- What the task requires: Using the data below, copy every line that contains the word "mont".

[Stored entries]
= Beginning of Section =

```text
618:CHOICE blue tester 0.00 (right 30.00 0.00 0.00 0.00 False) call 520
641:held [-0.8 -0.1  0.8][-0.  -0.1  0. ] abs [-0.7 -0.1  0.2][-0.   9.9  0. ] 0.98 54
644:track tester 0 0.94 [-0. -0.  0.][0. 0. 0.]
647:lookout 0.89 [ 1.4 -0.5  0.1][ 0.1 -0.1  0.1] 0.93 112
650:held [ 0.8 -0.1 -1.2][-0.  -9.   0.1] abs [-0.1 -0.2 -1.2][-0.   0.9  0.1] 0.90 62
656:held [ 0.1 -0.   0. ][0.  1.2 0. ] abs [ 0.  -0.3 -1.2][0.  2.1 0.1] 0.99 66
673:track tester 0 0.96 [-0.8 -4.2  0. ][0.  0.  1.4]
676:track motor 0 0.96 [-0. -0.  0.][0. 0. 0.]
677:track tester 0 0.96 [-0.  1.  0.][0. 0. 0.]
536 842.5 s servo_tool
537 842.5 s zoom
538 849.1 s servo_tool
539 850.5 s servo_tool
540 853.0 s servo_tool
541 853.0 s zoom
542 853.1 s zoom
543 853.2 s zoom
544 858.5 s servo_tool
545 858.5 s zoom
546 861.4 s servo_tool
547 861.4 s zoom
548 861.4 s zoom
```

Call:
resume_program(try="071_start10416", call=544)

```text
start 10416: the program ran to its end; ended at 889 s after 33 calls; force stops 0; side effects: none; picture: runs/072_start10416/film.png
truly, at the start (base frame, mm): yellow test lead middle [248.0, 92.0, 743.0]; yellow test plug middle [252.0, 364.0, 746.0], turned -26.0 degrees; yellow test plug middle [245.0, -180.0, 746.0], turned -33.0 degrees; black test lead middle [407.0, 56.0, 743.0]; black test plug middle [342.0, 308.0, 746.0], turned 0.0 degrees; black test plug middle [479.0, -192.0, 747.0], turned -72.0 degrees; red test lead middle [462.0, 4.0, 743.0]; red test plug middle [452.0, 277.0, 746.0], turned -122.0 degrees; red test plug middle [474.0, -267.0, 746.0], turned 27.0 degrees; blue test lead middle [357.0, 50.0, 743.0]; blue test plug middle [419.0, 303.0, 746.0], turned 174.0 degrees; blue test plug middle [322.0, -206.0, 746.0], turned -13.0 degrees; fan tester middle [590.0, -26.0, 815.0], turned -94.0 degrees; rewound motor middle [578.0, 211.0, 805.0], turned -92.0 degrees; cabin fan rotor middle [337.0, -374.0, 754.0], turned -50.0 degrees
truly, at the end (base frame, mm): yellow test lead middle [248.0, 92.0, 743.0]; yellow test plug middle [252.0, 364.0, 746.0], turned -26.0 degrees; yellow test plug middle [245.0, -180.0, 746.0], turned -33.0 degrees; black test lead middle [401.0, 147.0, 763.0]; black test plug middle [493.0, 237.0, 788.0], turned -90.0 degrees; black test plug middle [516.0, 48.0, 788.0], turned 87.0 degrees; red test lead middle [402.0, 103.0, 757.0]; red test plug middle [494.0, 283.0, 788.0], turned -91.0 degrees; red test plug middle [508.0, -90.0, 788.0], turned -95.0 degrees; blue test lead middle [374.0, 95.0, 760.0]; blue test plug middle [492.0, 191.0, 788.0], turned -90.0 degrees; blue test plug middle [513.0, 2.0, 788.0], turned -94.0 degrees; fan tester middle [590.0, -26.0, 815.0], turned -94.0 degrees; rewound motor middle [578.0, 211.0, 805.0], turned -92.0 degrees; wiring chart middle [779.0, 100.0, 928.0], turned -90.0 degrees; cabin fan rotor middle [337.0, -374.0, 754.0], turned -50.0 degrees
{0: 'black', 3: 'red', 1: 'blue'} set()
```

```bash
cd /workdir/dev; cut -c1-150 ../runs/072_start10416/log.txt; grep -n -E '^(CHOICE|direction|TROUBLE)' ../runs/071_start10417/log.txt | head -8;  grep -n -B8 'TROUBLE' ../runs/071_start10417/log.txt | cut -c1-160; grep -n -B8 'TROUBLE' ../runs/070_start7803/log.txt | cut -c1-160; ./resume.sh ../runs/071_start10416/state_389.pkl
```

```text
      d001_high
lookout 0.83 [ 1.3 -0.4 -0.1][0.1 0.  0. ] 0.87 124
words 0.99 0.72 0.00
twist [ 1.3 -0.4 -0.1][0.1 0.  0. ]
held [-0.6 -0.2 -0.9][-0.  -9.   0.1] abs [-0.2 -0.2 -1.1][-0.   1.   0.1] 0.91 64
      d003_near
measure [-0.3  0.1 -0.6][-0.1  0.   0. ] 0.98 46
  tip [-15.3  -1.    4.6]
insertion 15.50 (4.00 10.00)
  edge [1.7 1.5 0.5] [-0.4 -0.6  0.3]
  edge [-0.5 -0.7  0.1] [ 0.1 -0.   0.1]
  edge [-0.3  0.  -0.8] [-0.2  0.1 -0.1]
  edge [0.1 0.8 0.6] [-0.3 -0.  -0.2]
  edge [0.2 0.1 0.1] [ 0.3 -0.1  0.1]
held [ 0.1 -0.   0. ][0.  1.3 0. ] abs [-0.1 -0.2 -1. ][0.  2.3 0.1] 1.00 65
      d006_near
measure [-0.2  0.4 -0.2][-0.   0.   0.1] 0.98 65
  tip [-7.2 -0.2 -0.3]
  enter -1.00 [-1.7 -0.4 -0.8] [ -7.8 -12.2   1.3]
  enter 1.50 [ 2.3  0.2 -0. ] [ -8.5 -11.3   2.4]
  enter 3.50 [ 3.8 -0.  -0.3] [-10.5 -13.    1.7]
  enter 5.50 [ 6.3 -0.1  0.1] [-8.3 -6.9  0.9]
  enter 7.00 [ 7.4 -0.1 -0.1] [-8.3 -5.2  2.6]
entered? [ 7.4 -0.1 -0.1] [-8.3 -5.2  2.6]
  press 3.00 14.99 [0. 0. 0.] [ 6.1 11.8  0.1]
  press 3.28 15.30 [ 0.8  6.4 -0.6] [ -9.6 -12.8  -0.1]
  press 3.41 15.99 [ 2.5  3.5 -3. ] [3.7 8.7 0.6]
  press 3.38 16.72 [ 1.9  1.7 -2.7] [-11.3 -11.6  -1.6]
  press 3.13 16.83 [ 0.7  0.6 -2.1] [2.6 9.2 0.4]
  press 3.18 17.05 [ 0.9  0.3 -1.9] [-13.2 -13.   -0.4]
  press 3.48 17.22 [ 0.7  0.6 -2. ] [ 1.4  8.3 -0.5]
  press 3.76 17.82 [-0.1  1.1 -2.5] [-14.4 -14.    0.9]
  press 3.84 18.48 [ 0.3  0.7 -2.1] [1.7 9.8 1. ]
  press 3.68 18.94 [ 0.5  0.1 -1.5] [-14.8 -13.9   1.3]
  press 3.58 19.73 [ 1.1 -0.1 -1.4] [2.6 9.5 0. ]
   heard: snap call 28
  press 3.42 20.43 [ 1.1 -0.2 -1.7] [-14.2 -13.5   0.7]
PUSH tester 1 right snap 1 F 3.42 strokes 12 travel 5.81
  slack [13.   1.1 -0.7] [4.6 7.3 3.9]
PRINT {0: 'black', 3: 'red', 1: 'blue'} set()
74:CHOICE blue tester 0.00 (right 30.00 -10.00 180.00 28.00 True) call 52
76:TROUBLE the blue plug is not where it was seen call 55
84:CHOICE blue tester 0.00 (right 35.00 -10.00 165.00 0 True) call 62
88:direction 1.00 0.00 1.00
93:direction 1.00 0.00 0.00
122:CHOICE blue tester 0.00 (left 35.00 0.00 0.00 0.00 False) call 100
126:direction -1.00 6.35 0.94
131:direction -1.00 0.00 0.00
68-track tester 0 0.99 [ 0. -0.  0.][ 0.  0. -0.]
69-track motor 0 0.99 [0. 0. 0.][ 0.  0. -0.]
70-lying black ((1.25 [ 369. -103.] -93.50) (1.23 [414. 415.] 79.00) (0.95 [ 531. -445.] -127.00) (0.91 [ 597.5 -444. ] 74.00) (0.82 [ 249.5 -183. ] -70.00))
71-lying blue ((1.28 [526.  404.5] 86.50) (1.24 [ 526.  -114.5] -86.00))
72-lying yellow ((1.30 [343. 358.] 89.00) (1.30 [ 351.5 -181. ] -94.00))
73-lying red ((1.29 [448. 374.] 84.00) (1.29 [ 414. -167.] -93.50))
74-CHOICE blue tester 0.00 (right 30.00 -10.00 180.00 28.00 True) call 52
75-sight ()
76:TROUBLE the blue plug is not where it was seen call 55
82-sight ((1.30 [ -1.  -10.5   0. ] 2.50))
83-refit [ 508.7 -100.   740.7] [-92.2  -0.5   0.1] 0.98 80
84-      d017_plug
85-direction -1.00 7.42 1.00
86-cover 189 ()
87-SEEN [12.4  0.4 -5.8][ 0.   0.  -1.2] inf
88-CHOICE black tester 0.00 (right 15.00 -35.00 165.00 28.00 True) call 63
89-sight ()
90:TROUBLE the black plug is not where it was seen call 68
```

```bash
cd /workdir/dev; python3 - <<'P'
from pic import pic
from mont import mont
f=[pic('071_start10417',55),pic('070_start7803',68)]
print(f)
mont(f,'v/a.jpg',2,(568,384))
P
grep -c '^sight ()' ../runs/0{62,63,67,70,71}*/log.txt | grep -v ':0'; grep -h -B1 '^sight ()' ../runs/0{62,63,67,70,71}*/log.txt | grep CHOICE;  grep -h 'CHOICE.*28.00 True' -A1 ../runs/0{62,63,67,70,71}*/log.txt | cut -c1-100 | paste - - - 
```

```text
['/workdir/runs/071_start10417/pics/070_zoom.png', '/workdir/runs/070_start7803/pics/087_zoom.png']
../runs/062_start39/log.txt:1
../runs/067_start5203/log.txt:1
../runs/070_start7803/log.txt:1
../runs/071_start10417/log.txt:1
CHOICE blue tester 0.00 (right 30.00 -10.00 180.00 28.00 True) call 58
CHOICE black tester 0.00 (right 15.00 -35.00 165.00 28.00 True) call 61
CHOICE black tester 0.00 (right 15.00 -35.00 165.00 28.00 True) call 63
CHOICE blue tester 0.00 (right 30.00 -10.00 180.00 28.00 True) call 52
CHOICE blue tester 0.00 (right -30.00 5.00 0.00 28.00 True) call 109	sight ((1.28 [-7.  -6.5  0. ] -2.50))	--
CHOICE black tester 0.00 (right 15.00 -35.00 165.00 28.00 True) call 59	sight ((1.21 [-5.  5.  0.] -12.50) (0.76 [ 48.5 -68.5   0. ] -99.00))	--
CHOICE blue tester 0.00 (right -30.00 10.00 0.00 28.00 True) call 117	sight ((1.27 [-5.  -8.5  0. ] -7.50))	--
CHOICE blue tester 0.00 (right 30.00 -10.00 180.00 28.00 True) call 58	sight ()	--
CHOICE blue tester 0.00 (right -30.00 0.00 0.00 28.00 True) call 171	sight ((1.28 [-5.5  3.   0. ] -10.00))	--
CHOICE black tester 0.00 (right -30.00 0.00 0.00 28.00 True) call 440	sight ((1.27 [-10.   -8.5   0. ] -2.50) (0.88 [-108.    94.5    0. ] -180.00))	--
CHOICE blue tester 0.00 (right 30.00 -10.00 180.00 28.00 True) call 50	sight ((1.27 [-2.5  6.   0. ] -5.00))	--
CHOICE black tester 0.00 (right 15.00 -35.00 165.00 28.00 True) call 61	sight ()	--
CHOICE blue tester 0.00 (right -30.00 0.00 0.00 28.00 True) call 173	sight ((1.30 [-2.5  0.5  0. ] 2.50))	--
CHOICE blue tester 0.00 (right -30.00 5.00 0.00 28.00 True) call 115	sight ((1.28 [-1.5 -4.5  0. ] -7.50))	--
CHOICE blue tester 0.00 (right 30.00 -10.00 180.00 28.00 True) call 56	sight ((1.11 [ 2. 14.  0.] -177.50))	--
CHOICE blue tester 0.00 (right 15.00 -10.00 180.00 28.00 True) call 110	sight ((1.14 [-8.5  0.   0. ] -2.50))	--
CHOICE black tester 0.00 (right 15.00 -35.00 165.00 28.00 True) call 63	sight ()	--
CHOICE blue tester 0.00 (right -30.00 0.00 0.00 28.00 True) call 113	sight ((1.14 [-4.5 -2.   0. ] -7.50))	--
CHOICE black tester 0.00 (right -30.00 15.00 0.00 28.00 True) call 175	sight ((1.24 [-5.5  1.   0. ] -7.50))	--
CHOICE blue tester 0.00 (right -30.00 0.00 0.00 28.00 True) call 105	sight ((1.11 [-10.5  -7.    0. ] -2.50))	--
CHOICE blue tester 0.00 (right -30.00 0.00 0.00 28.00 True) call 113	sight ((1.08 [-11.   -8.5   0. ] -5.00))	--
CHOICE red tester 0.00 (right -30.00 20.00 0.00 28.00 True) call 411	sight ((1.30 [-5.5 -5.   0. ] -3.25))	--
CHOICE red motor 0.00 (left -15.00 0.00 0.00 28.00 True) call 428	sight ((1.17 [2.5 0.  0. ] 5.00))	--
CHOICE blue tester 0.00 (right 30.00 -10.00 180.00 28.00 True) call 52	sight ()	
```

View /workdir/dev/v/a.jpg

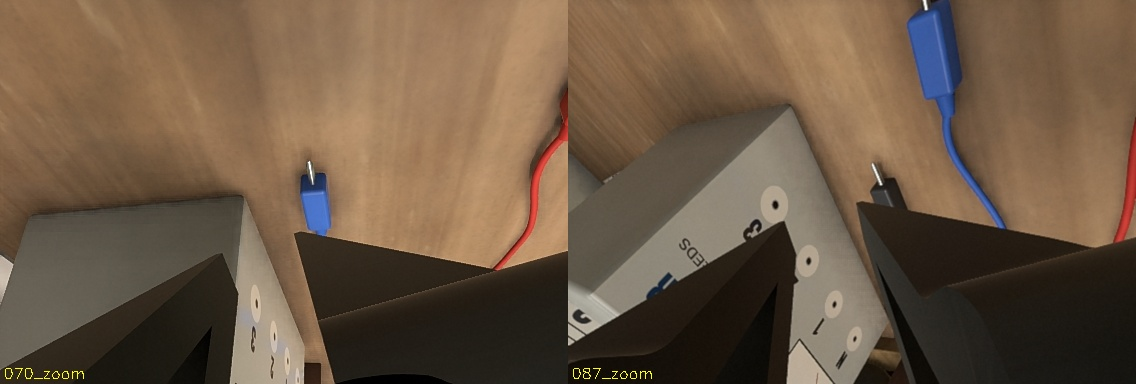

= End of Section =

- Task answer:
from mont import mont
mont(f,'v/a.jpg',2,(568,384))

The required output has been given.